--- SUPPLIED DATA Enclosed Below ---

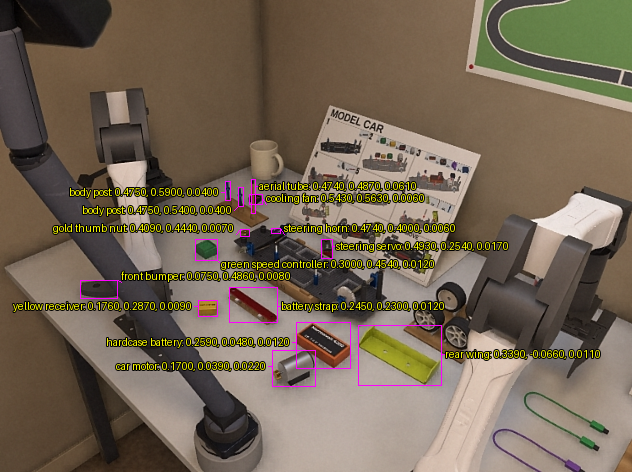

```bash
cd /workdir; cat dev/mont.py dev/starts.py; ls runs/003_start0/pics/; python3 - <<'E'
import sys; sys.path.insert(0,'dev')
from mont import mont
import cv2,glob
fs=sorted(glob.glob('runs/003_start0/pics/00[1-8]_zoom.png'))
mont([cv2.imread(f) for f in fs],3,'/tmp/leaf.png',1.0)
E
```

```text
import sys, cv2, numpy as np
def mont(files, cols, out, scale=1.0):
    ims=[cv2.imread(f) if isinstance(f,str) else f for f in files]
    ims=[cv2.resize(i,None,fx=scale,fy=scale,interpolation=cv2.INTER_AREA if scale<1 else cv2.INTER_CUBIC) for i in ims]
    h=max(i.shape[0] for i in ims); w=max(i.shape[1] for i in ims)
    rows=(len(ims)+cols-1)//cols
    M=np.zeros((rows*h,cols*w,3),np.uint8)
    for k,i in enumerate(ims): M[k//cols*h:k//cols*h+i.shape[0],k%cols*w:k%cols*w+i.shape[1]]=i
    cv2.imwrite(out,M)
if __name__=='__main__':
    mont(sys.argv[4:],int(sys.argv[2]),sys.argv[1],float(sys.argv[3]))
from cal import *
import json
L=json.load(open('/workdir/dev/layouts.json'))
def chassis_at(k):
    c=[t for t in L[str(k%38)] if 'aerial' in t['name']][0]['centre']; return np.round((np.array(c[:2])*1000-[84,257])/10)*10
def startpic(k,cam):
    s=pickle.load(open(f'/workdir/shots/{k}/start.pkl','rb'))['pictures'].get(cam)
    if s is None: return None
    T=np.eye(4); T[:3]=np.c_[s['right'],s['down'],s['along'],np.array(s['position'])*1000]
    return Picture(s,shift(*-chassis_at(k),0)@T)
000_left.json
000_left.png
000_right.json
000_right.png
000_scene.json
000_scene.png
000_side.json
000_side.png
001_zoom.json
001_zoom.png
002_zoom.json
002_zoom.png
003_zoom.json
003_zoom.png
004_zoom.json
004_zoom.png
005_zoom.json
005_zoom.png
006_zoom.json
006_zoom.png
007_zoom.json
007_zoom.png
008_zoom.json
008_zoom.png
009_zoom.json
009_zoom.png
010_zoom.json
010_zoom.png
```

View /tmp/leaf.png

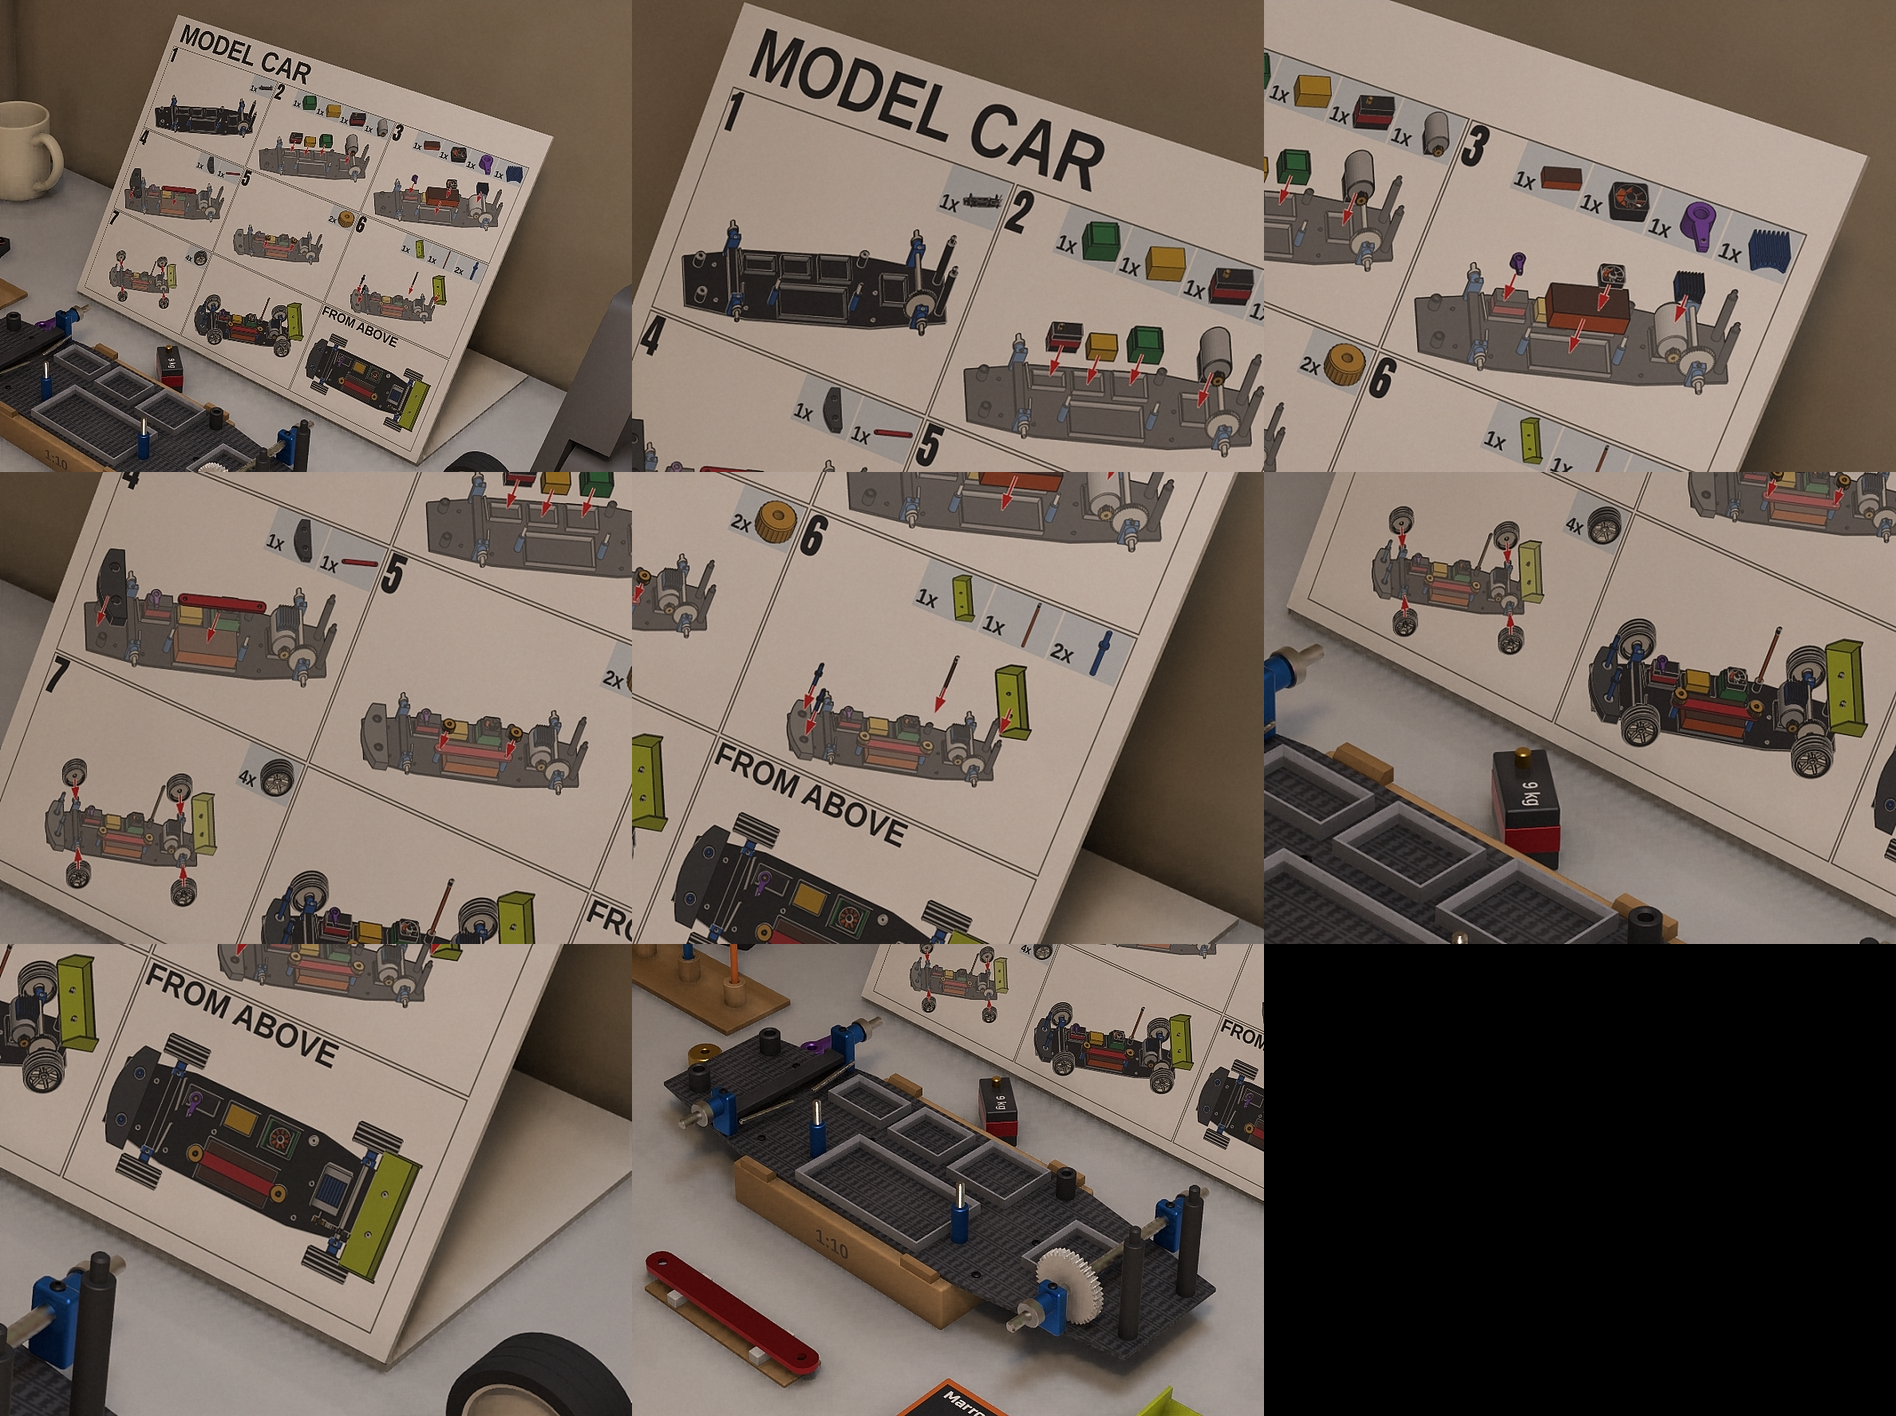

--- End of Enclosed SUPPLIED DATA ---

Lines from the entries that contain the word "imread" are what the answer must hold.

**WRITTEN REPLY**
mont([cv2.imread(f) for f in fs],3,'/tmp/leaf.png',1.0)
    ims=[cv2.imread(f) if isinstance(f,str) else f for f in files]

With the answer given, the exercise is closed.